Bonuses can be rated on how good a company does under that CEO, so if the company has good sales then the bonus will obviously be good. The disparity between the executive and non executive compensation packages will continue to be an on going thing because of the formal salary structure they base what the position is entitled to. When a company offers incentives like bonuses, stock options, differed core compensation and platinum parachutes they change the scope of what manager or CEO can apply their knowledge to and therefore can end up paying more for someone who hasn't contributed anything to the company or to his or her employees.
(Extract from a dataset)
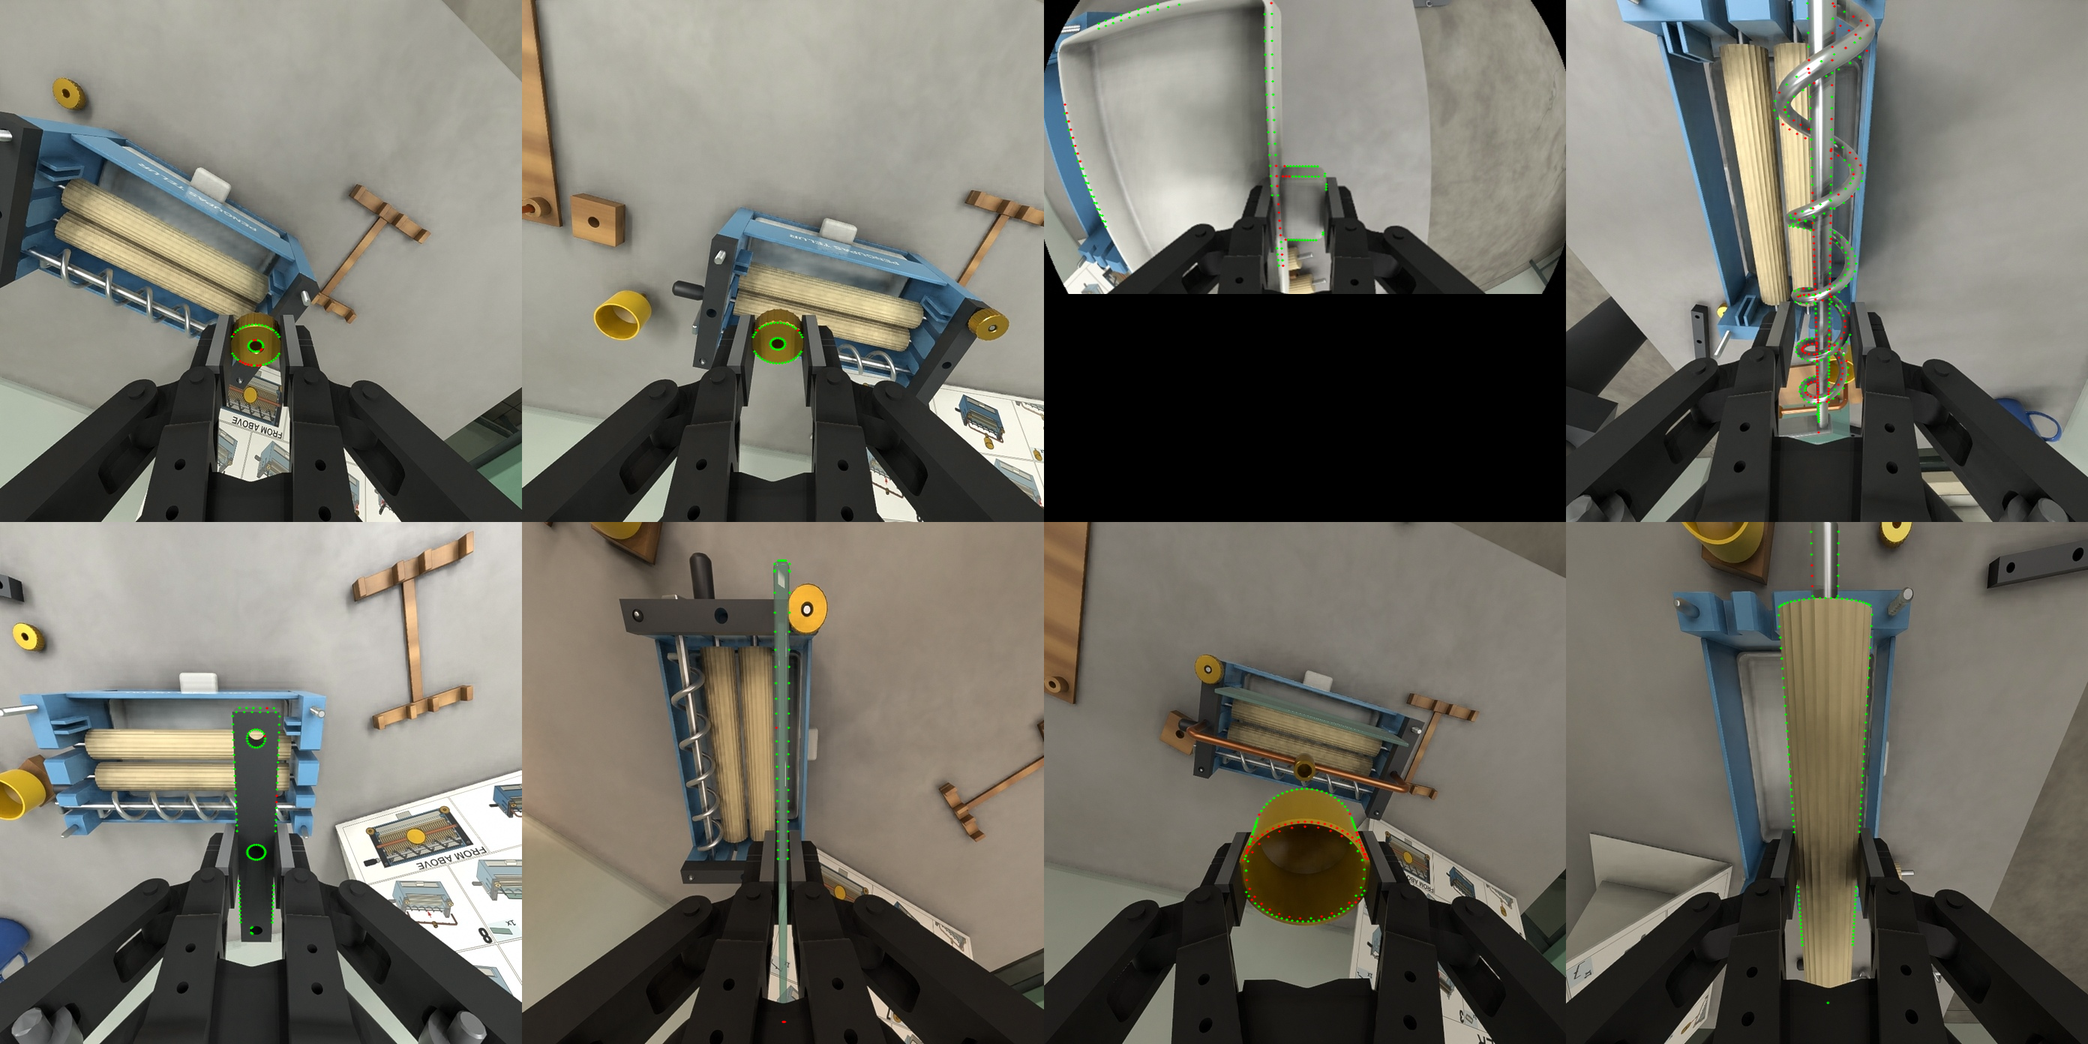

Martocchio, J.J. (2017). Strategic compensation: A human resource management approach (9th Edition). Hoboken, New Jersey: Pearson Education, Inc. ISBN 978-0-13-432054-0
2 :Discussion Gwendolyn- executive and non-executive pay-
The fact that executives receive lucrative rewards, even if the organization or executives do not perform to expected levels of shareholders, is still one of the most recurrent arguments with executive rewards. Several critics have questioned whether such practices may interfere with some executives' motivation to achieve excellent performance (Martocchio, 2011). The non-executive workers are under a lot of pressure because their wages are based on their performance whereas the executives receive their salaries based on their discussions such as incentives/rewards, and a base salary. The non-executives do not get incentive if they do not perform as expected, whereas, executives get their pay regardless of their performance. Provided by Wieters (2015) the deal between Robert Nardelli and Home Depot is a good example. The former CEO was fired for poor performance. After he was fired, he resigned with a $210-million-dollar severance package for only 7 years of service. Because he negotiated such a good deal with Home Depot, Nardelli could stay financially stable no matter what happened. Per Martocchio (2011) the top leaders of the company are the executives, so how did Nardelli get such a large severance package for his poor performance on the job? Is this why other employees are not paid so much? The difference between executive and non-executive pay is that executive compensation emphasizes long-term or deferred rewards, over short-term reward (Martocchio (2011). Meaning jobs of higher value requiring certain conditions such as managers will receive a higher pay rate. CEO's do not receive a higher pay rate because their jobs cannot be predicted and because of the external and internal market their jobs are unpredictable and are hard to describe (Martocchio, 2011). CEO's do get a base pay once a year, but the bonus they get is the icing on the cake. The bonuses are based on how good the4 company is doing, so the better the sales, the larger the bonus.
REFERENCE:
Martocchio, J.J. (2011) Strategic compensation: A human resource management approach (6th Edition). Upper Saddle River, NJ: Prentice Hall.
Wieters, L. (2015). Instructor's guidance.